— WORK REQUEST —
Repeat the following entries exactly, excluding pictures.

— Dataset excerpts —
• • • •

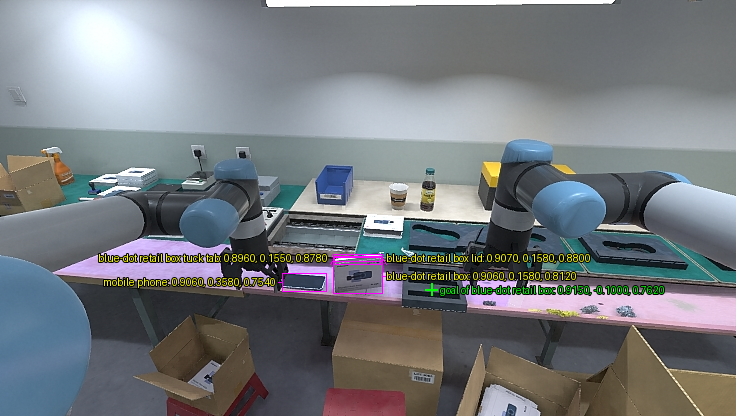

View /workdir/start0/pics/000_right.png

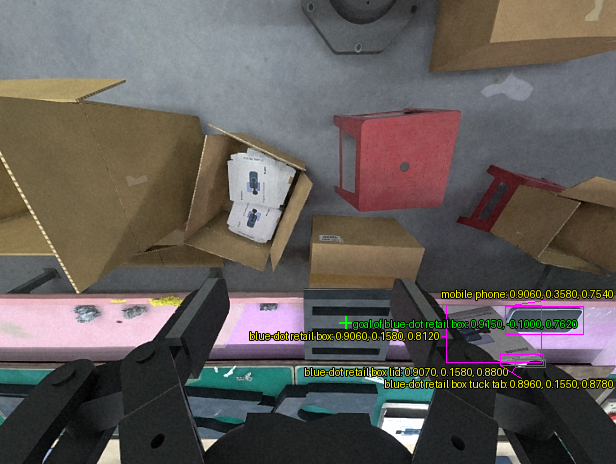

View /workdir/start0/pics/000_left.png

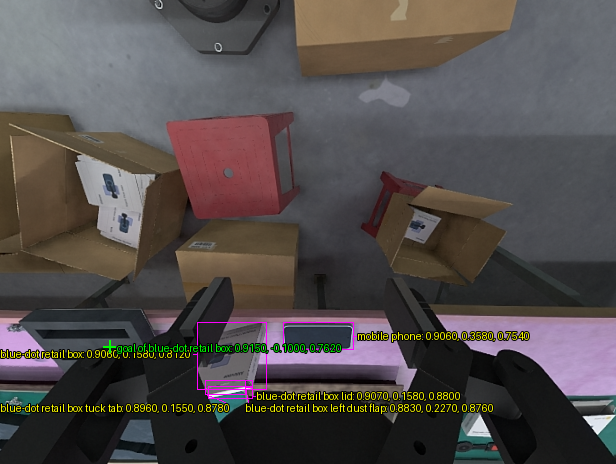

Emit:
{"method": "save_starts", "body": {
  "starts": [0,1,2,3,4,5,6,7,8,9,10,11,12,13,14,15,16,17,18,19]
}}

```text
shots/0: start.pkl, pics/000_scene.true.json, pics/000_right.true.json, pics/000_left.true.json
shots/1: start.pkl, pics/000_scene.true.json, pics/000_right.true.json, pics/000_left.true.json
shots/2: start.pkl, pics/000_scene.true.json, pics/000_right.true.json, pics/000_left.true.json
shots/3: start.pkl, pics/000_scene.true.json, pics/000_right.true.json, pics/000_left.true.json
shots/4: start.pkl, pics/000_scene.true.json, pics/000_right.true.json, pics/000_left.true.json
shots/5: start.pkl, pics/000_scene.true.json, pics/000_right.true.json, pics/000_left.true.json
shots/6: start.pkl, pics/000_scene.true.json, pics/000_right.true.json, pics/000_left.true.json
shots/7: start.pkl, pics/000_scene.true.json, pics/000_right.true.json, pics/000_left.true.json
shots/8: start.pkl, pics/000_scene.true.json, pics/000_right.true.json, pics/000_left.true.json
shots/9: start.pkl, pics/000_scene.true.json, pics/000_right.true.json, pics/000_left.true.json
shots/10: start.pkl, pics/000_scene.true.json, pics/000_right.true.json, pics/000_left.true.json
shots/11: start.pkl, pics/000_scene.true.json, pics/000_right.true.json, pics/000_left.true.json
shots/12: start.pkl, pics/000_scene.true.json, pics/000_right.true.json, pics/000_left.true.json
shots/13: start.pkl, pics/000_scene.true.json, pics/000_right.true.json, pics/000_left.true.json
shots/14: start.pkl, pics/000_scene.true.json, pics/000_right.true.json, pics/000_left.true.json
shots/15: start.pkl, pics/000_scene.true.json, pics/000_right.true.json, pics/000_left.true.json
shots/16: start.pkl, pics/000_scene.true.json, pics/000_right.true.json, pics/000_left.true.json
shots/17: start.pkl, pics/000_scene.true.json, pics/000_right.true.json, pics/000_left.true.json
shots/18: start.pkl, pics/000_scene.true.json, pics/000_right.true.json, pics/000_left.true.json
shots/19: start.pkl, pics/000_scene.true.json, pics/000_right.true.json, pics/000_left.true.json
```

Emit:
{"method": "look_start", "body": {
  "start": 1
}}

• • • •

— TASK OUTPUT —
View /workdir/start0/pics/000_right.png


View /workdir/start0/pics/000_left.png


Emit:
{"method": "save_starts", "body": {
  "starts": [0,1,2,3,4,5,6,7,8,9,10,11,12,13,14,15,16,17,18,19]
}}

```text
shots/0: start.pkl, pics/000_scene.true.json, pics/000_right.true.json, pics/000_left.true.json
shots/1: start.pkl, pics/000_scene.true.json, pics/000_right.true.json, pics/000_left.true.json
shots/2: start.pkl, pics/000_scene.true.json, pics/000_right.true.json, pics/000_left.true.json
shots/3: start.pkl, pics/000_scene.true.json, pics/000_right.true.json, pics/000_left.true.json
shots/4: start.pkl, pics/000_scene.true.json, pics/000_right.true.json, pics/000_left.true.json
shots/5: start.pkl, pics/000_scene.true.json, pics/000_right.true.json, pics/000_left.true.json
shots/6: start.pkl, pics/000_scene.true.json, pics/000_right.true.json, pics/000_left.true.json
shots/7: start.pkl, pics/000_scene.true.json, pics/000_right.true.json, pics/000_left.true.json
shots/8: start.pkl, pics/000_scene.true.json, pics/000_right.true.json, pics/000_left.true.json
shots/9: start.pkl, pics/000_scene.true.json, pics/000_right.true.json, pics/000_left.true.json
shots/10: start.pkl, pics/000_scene.true.json, pics/000_right.true.json, pics/000_left.true.json
shots/11: start.pkl, pics/000_scene.true.json, pics/000_right.true.json, pics/000_left.true.json
shots/12: start.pkl, pics/000_scene.true.json, pics/000_right.true.json, pics/000_left.true.json
shots/13: start.pkl, pics/000_scene.true.json, pics/000_right.true.json, pics/000_left.true.json
shots/14: start.pkl, pics/000_scene.true.json, pics/000_right.true.json, pics/000_left.true.json
shots/15: start.pkl, pics/000_scene.true.json, pics/000_right.true.json, pics/000_left.true.json
shots/16: start.pkl, pics/000_scene.true.json, pics/000_right.true.json, pics/000_left.true.json
shots/17: start.pkl, pics/000_scene.true.json, pics/000_right.true.json, pics/000_left.true.json
shots/18: start.pkl, pics/000_scene.true.json, pics/000_right.true.json, pics/000_left.true.json
shots/19: start.pkl, pics/000_scene.true.json, pics/000_right.true.json, pics/000_left.true.json
```

Emit:
{"method": "look_start", "body": {
  "start": 1
}}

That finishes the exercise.